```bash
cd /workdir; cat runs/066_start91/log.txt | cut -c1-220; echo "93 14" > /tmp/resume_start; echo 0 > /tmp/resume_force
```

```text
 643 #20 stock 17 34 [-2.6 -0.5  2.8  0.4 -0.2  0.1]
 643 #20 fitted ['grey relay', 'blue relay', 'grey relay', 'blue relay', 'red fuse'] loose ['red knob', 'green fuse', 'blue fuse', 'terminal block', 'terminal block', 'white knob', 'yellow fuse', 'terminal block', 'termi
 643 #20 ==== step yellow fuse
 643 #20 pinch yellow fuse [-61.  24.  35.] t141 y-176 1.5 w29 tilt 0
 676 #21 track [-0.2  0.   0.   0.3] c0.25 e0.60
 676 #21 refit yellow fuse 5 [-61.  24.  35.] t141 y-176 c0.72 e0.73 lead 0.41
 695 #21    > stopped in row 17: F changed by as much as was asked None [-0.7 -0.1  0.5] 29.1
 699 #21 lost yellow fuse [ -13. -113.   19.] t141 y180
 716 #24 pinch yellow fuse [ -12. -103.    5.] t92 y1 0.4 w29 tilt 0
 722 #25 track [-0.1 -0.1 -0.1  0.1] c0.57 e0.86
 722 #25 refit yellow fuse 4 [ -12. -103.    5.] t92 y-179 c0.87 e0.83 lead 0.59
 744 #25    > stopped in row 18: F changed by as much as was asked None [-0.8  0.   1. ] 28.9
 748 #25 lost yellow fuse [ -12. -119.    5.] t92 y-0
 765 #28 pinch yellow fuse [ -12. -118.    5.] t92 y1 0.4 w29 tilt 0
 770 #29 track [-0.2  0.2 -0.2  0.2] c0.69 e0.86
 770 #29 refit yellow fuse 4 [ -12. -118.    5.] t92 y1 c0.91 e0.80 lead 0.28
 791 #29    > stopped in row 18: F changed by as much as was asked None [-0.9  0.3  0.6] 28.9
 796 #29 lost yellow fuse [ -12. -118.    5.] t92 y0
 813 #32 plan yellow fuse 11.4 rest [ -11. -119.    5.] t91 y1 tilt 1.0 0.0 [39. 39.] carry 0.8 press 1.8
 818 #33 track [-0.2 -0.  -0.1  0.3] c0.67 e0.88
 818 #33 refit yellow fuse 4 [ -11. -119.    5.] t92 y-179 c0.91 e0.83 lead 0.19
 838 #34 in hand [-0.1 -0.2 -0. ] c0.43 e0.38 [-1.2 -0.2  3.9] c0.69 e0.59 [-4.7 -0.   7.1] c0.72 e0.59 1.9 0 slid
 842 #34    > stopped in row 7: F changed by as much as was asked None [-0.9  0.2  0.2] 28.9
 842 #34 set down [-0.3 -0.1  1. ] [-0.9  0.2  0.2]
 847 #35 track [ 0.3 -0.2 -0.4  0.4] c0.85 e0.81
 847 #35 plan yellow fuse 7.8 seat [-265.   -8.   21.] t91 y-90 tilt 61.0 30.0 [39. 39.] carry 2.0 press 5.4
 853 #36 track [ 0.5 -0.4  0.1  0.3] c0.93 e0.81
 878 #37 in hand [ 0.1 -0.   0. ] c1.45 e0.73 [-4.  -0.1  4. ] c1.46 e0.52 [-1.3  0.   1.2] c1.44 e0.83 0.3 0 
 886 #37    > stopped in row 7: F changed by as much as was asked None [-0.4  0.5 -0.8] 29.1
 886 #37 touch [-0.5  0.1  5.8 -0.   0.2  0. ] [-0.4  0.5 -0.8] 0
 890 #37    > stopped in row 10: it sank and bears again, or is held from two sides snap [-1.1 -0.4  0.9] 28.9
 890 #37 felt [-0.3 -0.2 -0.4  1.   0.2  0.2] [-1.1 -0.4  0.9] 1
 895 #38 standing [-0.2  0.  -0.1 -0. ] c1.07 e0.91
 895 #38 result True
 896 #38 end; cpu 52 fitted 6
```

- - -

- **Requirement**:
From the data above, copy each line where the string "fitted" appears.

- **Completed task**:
 643 #20 fitted ['grey relay', 'blue relay', 'grey relay', 'blue relay', 'red fuse'] loose ['red knob', 'green fuse', 'blue fuse', 'terminal block', 'terminal block', 'white knob', 'yellow fuse', 'terminal block', 'termi
 896 #38 end; cpu 52 fitted 6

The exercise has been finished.